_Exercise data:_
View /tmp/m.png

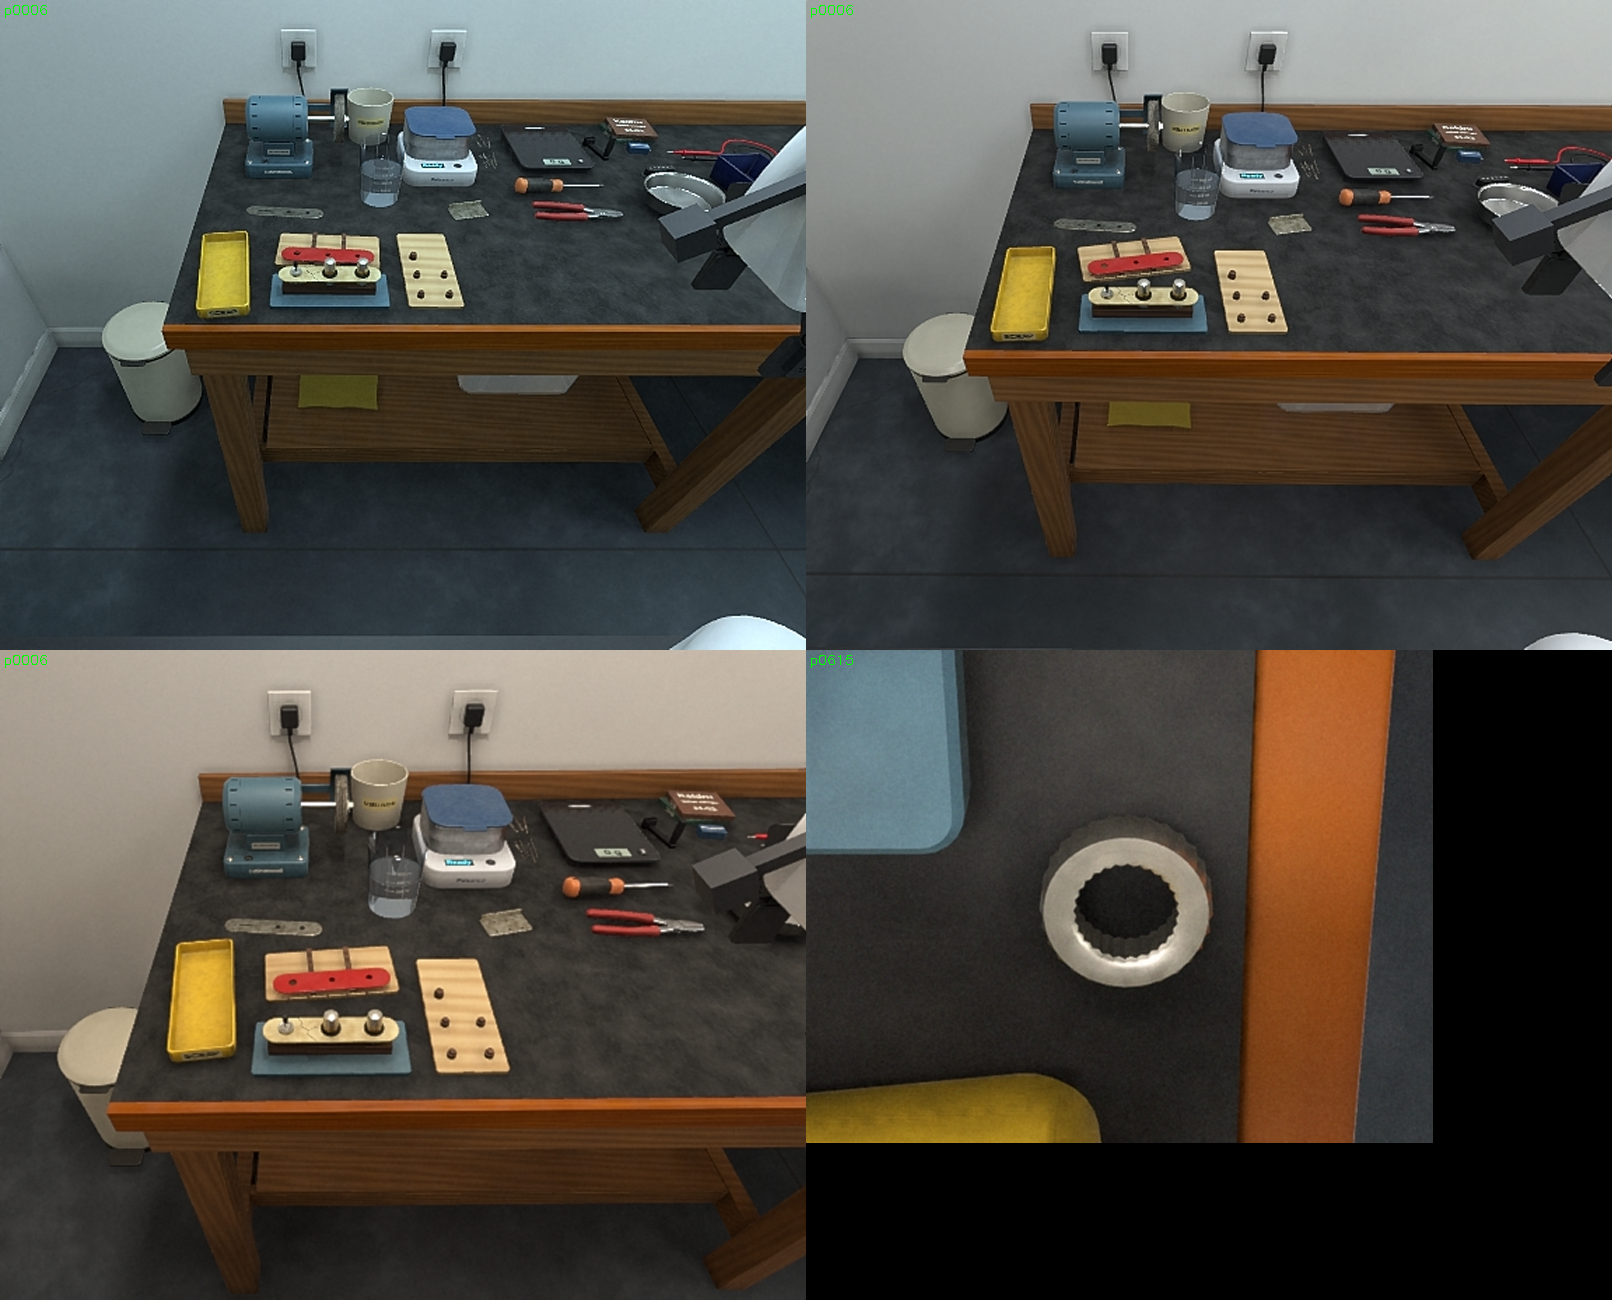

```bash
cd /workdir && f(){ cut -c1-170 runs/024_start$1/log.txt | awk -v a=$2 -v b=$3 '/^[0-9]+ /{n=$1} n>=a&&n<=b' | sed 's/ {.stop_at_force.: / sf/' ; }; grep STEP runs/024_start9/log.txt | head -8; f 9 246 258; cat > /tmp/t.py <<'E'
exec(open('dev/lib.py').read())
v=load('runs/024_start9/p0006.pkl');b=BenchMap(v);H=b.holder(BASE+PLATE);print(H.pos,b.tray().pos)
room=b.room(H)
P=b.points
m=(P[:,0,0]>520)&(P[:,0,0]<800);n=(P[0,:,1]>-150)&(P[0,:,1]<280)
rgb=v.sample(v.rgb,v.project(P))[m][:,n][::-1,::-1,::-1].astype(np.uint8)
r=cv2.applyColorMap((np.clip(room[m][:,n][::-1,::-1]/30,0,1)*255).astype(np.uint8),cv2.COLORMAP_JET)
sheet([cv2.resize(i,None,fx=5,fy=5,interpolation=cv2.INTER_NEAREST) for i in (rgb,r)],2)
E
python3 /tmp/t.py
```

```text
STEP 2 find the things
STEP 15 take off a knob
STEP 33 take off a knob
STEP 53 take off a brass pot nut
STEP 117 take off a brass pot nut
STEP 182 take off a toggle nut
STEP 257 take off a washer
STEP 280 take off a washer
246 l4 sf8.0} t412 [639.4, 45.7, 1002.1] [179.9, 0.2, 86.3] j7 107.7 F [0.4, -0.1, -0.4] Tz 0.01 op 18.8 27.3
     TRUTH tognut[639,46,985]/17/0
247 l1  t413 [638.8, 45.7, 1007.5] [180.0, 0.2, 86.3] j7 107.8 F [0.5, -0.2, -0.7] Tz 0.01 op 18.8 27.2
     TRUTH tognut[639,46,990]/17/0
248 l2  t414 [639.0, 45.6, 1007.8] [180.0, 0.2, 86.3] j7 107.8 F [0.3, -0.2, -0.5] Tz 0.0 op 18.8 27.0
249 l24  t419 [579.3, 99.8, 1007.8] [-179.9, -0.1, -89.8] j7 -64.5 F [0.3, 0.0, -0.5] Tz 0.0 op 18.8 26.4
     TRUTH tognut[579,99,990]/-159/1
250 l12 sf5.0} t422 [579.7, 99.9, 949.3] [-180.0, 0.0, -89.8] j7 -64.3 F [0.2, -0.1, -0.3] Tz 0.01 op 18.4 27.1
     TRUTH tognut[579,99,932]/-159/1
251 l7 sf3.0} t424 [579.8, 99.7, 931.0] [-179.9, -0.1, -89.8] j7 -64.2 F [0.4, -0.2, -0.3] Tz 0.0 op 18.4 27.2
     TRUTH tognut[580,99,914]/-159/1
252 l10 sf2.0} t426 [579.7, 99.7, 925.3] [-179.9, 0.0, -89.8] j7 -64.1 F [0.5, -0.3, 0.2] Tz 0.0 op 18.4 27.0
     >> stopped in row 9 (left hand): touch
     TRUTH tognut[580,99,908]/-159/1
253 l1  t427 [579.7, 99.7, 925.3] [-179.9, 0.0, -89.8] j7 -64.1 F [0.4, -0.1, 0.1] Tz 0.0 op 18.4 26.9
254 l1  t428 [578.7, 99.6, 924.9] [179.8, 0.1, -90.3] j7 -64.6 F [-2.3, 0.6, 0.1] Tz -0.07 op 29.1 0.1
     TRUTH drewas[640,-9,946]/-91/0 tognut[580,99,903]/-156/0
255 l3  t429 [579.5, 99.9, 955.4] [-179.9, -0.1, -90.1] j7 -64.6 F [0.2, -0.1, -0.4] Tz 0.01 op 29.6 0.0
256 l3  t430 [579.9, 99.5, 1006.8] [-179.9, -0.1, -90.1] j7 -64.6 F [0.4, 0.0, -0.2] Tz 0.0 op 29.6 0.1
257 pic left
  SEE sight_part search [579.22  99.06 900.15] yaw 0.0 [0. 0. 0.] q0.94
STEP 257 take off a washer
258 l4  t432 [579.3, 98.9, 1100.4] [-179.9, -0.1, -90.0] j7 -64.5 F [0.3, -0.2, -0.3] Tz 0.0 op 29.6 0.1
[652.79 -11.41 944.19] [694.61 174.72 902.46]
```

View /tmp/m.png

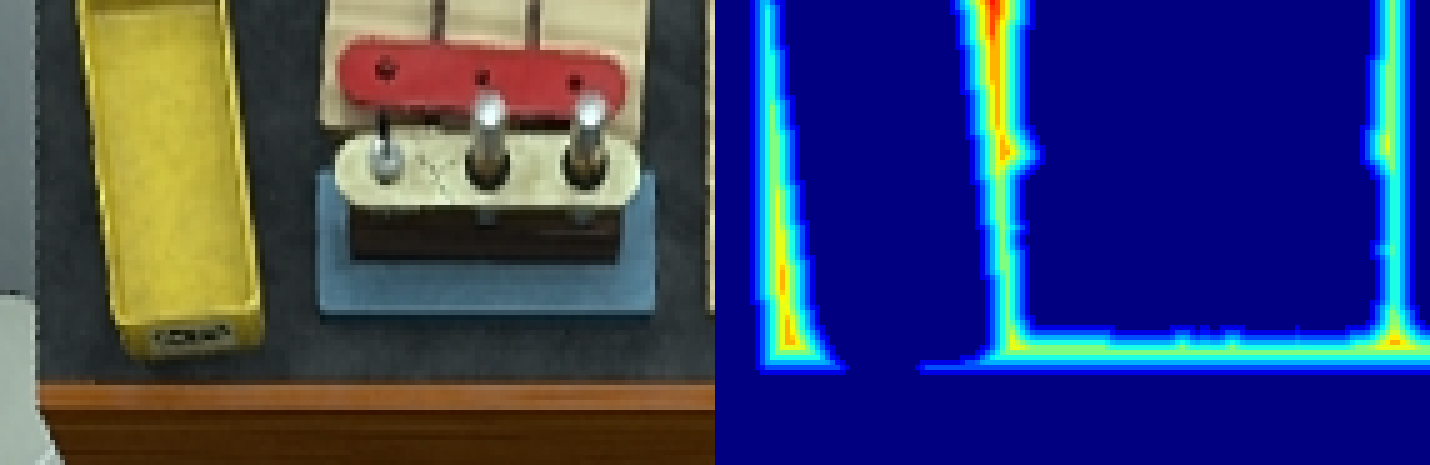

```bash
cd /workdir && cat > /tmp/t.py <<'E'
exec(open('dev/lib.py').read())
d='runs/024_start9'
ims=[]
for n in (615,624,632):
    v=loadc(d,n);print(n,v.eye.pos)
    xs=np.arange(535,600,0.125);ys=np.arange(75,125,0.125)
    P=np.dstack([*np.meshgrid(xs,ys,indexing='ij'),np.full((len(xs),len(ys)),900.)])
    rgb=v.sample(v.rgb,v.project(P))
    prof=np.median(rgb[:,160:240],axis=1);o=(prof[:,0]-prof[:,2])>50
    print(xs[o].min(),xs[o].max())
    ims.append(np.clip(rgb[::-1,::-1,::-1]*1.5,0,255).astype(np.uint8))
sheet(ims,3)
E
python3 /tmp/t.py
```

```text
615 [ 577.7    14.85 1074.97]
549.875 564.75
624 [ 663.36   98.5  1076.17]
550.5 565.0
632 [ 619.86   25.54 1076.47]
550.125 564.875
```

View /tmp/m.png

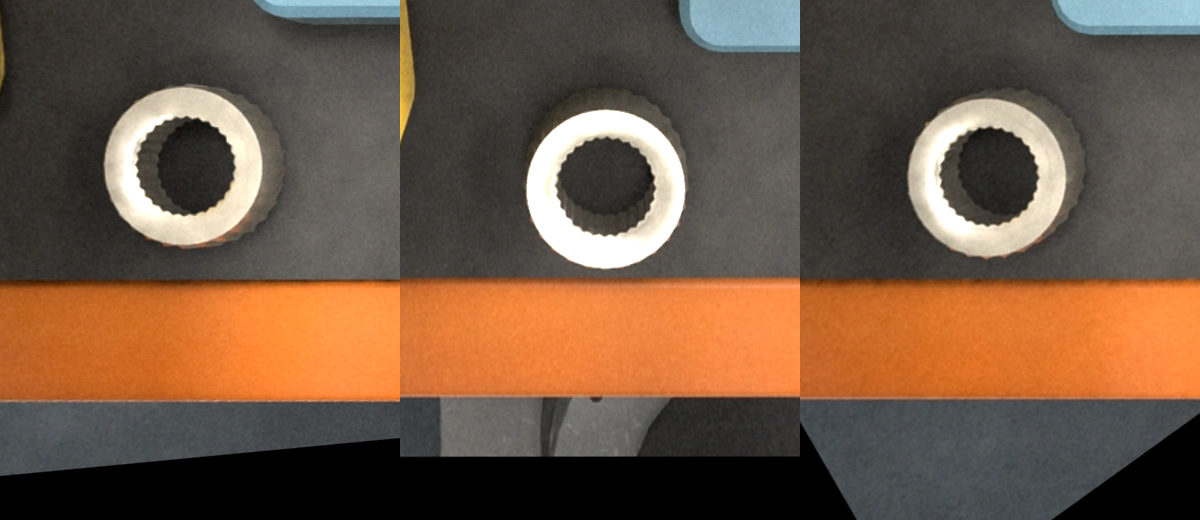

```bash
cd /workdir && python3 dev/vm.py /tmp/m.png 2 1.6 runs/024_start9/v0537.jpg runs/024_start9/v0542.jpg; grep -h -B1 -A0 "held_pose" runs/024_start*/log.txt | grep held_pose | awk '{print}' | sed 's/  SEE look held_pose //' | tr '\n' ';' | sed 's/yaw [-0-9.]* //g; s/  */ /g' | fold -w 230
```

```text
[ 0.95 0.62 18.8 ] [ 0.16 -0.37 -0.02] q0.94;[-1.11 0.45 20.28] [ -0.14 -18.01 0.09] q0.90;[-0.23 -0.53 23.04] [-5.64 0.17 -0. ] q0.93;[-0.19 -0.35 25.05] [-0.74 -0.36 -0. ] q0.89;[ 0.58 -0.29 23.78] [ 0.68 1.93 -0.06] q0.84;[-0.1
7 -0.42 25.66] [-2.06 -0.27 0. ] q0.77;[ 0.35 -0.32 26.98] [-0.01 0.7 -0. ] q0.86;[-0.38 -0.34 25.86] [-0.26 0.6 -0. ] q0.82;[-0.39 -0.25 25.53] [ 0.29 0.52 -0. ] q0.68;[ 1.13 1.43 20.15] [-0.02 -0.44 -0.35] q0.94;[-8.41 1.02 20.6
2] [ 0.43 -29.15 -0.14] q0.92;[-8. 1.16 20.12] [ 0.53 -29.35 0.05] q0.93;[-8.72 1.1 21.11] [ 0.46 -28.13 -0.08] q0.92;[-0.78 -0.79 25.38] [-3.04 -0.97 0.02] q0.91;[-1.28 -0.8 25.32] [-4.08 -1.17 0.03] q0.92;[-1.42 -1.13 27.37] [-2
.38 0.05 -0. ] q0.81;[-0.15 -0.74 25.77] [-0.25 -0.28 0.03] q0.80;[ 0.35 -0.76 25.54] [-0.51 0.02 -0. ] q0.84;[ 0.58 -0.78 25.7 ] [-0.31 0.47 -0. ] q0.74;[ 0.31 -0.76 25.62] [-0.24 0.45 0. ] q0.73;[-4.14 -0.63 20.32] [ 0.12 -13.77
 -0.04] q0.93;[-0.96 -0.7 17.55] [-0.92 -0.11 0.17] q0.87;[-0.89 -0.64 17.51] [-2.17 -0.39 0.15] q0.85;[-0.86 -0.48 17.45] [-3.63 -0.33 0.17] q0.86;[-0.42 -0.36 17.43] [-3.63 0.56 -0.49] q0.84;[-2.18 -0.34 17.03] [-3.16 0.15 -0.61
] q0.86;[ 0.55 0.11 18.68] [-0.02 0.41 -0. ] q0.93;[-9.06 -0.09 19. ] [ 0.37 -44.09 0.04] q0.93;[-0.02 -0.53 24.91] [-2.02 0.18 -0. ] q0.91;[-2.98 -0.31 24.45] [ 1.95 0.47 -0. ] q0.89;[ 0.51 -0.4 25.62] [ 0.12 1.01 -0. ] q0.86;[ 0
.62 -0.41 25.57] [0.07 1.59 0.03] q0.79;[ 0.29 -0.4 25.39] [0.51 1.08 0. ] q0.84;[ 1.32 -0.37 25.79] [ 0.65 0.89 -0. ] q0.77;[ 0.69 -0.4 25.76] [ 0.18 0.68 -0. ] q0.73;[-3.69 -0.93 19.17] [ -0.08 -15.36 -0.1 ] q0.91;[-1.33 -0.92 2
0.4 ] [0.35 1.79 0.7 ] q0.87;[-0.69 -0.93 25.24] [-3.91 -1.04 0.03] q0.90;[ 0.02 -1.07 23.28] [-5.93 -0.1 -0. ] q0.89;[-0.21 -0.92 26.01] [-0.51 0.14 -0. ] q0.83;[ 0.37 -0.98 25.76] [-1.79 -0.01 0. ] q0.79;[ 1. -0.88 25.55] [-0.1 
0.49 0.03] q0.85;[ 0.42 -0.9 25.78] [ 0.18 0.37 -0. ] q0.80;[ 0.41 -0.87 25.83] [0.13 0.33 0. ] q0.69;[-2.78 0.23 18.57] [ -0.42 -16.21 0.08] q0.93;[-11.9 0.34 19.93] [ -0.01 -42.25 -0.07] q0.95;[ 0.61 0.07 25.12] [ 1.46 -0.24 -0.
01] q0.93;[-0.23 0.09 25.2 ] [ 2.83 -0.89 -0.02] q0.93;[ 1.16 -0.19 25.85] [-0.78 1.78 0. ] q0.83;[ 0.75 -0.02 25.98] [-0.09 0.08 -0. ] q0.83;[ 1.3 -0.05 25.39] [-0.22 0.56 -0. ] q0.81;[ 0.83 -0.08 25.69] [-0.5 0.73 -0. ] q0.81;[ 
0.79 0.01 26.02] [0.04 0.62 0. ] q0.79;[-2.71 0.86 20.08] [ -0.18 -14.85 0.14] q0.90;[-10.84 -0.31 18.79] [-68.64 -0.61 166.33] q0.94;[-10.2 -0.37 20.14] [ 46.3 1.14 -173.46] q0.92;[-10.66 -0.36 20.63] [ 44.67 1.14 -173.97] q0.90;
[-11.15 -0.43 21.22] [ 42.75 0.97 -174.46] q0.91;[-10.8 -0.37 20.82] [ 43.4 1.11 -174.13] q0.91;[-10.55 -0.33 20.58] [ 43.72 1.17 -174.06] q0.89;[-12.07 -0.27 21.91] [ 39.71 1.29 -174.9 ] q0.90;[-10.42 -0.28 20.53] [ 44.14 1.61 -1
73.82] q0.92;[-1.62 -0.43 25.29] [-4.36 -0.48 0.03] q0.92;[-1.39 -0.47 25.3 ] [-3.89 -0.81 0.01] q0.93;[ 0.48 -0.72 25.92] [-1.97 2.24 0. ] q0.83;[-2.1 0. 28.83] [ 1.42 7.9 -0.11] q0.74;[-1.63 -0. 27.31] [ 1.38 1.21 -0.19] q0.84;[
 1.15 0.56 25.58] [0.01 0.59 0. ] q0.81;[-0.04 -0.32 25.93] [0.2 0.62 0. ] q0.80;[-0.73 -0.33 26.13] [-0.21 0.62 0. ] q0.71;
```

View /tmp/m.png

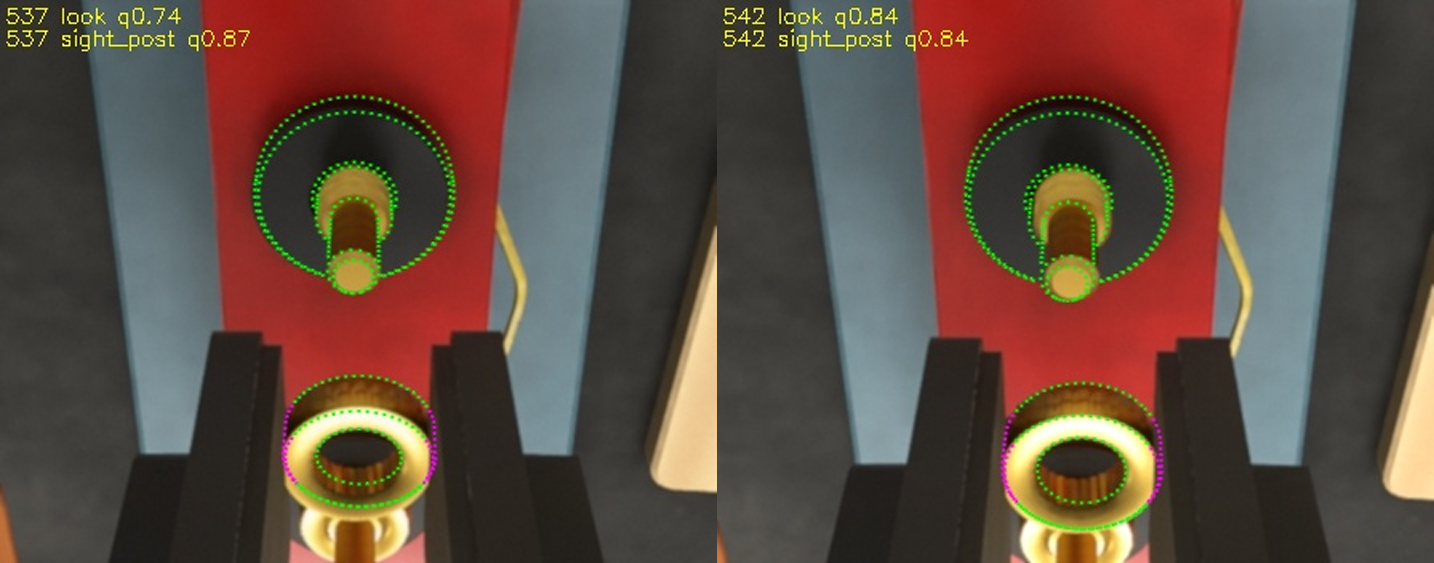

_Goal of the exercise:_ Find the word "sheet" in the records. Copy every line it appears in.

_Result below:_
sheet([cv2.resize(i,None,fx=5,fy=5,interpolation=cv2.INTER_NEAREST) for i in (rgb,r)],2)
sheet(ims,3)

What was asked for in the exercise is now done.